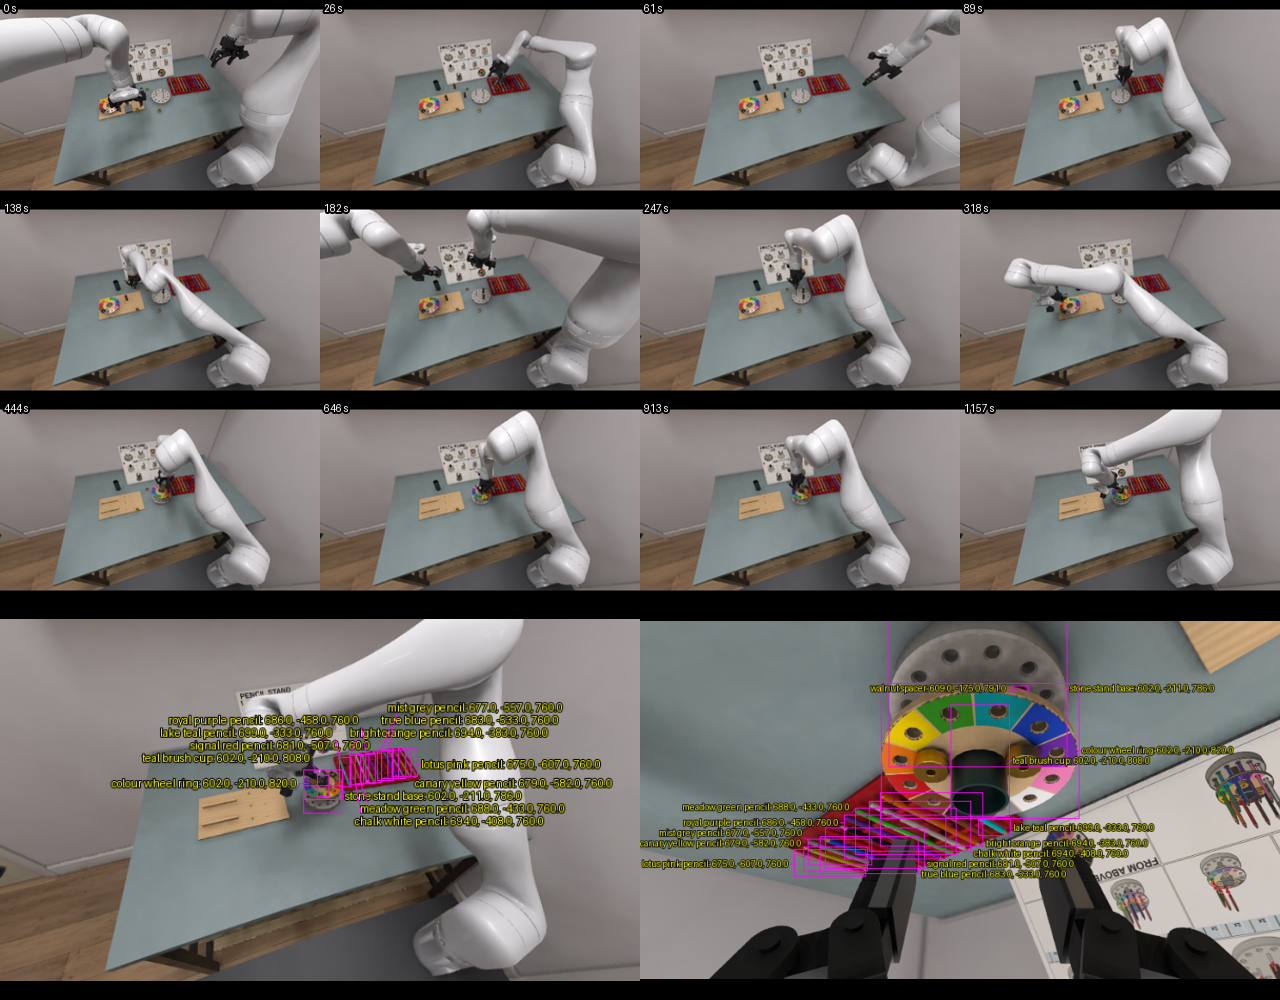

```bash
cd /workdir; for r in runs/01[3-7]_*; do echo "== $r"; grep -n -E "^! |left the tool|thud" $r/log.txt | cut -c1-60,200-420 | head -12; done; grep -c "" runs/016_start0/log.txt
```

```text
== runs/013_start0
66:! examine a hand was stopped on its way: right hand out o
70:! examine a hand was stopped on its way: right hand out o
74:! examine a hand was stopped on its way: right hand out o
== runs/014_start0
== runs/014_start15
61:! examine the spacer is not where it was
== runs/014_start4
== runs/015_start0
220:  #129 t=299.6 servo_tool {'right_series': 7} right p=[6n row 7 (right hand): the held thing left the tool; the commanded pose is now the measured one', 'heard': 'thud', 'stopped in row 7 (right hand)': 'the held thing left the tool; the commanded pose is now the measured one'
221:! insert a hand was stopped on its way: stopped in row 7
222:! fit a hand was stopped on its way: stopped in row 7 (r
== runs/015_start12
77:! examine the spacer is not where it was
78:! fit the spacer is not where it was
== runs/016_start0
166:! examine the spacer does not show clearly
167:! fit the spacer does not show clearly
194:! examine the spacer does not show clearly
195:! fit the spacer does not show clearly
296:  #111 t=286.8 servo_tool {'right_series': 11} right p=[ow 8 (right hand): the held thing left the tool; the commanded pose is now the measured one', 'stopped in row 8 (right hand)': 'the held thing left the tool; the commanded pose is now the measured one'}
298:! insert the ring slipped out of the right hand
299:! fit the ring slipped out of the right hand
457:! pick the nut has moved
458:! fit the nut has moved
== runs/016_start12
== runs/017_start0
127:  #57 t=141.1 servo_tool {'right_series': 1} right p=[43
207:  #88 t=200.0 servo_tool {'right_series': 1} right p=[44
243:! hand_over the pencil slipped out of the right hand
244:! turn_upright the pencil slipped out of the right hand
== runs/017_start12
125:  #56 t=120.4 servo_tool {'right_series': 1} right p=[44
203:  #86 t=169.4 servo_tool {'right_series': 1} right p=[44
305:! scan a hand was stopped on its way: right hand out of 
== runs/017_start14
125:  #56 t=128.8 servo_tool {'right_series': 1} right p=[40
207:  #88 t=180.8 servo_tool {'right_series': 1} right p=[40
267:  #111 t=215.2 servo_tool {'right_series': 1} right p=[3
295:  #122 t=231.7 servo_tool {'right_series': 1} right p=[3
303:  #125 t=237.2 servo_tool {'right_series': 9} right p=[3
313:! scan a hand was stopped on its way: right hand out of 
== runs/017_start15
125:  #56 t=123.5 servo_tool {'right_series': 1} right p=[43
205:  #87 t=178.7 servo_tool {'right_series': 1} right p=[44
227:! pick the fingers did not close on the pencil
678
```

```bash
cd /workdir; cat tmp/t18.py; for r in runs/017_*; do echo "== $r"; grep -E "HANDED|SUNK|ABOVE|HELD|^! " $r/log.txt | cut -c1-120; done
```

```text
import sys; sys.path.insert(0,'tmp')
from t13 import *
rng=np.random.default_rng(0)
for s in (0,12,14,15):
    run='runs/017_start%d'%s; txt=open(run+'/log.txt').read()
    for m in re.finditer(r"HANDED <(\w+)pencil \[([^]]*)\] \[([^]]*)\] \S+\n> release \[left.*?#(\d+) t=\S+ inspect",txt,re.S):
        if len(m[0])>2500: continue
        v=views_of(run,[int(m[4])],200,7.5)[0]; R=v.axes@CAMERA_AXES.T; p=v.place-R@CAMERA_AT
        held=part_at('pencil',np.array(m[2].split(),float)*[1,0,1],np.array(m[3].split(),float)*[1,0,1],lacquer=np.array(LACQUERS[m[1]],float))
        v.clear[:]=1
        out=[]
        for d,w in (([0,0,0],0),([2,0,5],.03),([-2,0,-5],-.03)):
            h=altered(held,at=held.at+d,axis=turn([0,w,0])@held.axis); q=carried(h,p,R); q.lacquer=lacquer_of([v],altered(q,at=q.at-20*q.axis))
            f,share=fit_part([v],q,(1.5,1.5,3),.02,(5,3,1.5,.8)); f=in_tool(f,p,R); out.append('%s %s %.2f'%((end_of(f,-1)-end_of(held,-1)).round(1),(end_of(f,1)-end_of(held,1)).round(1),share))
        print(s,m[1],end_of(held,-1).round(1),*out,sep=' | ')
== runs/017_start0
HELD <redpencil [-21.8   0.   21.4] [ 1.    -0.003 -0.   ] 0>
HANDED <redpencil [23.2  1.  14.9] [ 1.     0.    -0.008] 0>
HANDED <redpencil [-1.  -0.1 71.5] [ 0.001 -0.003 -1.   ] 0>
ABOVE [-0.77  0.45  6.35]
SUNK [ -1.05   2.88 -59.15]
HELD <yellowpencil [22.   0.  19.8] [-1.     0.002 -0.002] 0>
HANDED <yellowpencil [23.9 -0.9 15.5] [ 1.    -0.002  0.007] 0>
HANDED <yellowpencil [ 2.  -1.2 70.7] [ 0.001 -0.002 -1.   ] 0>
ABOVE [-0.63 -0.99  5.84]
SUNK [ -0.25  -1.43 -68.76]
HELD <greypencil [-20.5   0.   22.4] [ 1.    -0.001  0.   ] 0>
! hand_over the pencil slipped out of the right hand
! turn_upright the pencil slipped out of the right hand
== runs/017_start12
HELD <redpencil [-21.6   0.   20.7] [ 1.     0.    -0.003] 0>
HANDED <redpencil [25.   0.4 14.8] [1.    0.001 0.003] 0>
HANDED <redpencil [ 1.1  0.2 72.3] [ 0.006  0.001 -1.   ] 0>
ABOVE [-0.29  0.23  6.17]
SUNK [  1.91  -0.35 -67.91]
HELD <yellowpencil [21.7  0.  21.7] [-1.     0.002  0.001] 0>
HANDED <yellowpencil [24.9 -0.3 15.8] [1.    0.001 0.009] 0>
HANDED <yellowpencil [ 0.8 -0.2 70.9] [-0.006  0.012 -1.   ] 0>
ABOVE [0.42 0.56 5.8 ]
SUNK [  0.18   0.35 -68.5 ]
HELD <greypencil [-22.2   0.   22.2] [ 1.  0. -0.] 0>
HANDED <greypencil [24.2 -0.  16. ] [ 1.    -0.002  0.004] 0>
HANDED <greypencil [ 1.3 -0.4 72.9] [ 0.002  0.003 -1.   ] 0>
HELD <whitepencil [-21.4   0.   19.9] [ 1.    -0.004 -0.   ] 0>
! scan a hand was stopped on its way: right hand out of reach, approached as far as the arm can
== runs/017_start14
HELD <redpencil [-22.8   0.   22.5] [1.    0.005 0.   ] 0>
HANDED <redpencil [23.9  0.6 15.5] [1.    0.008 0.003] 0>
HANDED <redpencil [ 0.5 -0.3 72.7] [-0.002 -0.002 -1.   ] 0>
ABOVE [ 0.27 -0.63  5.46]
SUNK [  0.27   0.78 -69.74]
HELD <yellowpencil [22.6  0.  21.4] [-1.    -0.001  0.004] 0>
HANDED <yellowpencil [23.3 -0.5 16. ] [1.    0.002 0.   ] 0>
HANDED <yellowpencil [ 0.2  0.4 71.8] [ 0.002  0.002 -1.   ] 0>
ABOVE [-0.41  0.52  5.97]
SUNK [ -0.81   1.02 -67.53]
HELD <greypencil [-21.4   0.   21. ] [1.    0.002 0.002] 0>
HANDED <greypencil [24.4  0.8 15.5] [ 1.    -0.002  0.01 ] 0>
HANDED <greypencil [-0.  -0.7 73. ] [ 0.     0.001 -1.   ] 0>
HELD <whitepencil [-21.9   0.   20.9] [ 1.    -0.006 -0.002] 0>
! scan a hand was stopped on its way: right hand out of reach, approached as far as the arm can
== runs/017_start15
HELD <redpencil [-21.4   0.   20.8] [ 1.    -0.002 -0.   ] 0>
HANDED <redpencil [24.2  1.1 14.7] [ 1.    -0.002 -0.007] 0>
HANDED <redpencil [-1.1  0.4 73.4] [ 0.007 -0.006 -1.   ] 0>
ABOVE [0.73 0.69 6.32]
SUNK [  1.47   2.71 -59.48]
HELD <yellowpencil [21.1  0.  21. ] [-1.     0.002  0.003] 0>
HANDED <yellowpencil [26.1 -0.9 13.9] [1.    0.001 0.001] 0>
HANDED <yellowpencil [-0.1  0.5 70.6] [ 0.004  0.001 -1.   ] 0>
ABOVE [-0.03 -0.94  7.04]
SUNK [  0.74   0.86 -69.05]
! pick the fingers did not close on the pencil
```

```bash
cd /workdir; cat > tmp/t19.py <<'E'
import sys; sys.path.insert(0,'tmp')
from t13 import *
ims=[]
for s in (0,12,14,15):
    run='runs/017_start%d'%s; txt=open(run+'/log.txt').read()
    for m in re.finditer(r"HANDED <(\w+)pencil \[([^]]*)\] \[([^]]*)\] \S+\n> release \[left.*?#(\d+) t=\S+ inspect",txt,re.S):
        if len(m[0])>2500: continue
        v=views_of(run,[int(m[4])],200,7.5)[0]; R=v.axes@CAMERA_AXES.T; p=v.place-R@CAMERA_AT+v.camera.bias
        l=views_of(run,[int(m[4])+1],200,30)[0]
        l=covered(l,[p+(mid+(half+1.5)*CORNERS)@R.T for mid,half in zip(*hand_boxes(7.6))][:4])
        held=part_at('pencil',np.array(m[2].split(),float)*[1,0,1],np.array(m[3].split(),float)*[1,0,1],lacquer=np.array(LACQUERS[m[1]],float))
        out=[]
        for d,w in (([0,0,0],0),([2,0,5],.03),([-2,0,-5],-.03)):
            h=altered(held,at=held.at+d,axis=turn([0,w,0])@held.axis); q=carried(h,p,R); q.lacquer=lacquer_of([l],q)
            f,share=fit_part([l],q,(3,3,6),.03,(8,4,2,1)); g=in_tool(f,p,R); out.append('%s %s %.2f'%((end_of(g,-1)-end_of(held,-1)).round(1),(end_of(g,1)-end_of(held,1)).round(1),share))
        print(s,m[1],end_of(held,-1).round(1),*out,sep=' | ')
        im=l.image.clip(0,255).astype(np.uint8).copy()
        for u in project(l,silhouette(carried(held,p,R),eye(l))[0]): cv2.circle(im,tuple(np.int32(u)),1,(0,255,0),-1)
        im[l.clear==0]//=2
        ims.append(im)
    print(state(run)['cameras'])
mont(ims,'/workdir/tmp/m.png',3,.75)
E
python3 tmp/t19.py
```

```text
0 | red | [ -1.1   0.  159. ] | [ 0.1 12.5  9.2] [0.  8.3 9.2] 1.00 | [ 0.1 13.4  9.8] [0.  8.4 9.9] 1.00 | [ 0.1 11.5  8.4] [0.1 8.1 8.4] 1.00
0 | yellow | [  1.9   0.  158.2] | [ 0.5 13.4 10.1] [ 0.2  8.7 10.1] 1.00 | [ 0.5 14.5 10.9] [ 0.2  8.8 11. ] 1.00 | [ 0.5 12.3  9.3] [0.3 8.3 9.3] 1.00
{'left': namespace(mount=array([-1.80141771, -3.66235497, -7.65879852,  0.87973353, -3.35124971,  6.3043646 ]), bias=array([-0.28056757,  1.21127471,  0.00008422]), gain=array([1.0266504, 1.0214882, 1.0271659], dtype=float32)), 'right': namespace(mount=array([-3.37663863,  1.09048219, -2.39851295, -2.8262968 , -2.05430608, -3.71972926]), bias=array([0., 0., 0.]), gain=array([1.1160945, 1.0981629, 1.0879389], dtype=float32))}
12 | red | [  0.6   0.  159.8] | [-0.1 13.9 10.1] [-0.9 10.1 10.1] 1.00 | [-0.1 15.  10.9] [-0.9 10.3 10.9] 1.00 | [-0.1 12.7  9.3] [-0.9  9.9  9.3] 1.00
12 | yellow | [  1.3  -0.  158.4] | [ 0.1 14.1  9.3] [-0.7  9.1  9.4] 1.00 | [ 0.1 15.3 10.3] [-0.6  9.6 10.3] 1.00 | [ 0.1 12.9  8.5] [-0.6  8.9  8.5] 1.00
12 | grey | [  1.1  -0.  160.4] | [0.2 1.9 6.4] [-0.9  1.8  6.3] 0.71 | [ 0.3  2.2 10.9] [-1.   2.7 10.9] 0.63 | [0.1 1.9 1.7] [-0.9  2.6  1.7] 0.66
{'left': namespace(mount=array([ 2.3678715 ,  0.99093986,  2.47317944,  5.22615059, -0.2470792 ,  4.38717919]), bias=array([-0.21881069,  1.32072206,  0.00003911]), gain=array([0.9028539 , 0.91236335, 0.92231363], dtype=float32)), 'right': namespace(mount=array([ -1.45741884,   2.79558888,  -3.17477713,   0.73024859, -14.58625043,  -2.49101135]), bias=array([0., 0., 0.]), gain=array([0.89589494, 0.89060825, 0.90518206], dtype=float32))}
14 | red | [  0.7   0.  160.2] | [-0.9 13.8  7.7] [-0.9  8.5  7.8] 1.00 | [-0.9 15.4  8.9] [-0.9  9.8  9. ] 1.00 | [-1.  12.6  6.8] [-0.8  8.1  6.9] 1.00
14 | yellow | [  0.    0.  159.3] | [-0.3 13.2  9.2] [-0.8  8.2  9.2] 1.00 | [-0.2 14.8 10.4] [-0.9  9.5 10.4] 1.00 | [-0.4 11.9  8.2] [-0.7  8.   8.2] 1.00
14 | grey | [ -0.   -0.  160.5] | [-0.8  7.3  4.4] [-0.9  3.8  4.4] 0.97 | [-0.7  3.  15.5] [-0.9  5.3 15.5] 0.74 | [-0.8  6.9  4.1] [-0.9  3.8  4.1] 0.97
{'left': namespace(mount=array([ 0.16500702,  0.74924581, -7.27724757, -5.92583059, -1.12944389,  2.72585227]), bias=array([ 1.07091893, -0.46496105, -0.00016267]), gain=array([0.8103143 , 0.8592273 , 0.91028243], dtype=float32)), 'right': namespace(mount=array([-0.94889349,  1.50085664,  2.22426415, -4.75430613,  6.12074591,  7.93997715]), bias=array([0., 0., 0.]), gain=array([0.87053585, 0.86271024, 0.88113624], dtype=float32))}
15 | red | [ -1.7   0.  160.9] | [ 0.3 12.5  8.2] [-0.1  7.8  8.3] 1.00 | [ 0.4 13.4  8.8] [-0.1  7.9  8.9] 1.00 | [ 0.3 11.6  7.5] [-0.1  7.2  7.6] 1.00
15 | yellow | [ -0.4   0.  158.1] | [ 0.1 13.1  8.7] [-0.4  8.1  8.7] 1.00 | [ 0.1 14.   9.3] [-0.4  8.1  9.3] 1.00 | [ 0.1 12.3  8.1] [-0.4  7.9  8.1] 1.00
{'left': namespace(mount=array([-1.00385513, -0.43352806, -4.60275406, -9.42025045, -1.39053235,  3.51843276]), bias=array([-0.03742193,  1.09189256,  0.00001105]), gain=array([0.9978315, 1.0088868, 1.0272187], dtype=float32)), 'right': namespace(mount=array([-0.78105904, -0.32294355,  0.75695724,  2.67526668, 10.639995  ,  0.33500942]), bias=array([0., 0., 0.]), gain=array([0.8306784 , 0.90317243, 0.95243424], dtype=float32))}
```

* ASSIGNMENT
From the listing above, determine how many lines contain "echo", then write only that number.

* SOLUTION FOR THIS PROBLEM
2